Auch die phantastischen Bildwelten von Rao Fu sind von den unterschiedlichen Kulturen des Ostens und Westens geprägt, wie auch seine eigene Biografie diese beiden Pole vereint. Fu wurde in Peking geboren und wuchs in Tsingtau auf.
Mit Anfang zwanzig kam er nach Deutschland, um an der Hochschule für Bildende Künste in Dresden Malerei und Grafik zu studieren. Was er dort an westlichen Kunsttraditionen lernte, verbindet er mit Techniken, Motiven und Materialien chinesischer Malerei, deren wichtigste Utensilien Papier, Pinsel und Tusche sind. Nach einigen Experimenten – unter anderem mit Sojasauce – entdeckte er Bitumen als Farbe, die er bis heute in Kombination mit Pigmenten und Ölfarben verwendet.
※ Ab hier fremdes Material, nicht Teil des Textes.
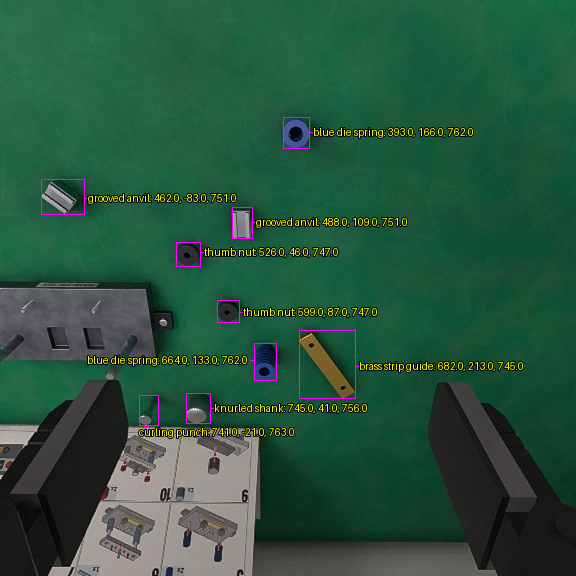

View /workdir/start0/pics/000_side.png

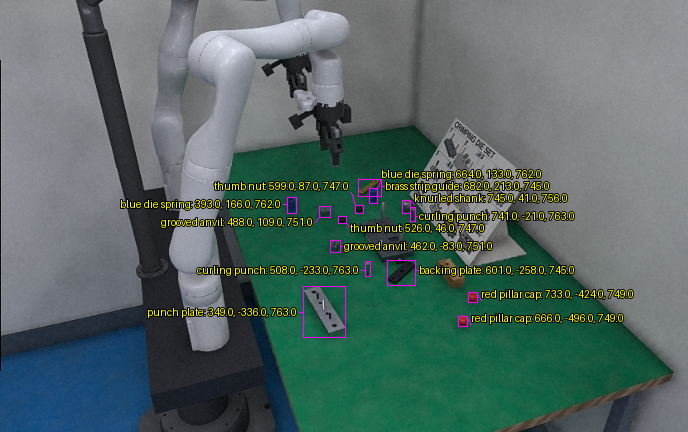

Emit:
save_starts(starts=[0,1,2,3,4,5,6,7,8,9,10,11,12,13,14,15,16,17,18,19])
Weil das schwarz-braune, ölige Bitumen wasserlöslich ist, vereint es Eigenschaften westlicher Ölmalerei mit der Ausdrucksvielfalt von chinesischer Tuschemalerei. Je nach Wahl des Pinsels, der Saugfähigkeit des Papiers und der Dosierung der Wassermenge lässt sich die Intensität des Farbauftrags nuanciert steuern. Feinste Ausarbeitung von Details ebenso wie eine sparsame, fast grobe Linienführung, mit der sich ein Motiv mit wenigen Strichen andeuten lässt, finden sich auf den Bildern wie „Follow Wind“ von 2014, wobei Rao Fu seine Farbpalette auf eher dunkle, erdige Schwarz-, Braun- und Grautöne beschränkt, die durch Akzente in Blau, Rot und zuweilen Gelb ergänzt werden. Als programmatisch für seine Malereiauffassung kann der Titel der Serie von Gemälden interpretiert werden. „Follow Wind“ ist eine freie grammatikalische Übersetzung von „sui feng“, dessen Bedeutung sich nicht in „mit dem Wind“ erschöpft, sondern ebenfalls einer „Intuition zu folgen“ meint.
Selbst bei der Künstlergeneration von Rao Fu besteht ein starkes Bewusstsein für die technischen, aber auch die philosophischen Ressourcen der eigenen Malereitradition, beim Malen den Gedanken freien Raum zu lassen und den Pinsel ohne Intentionalität auf den Malvorgang zu führen.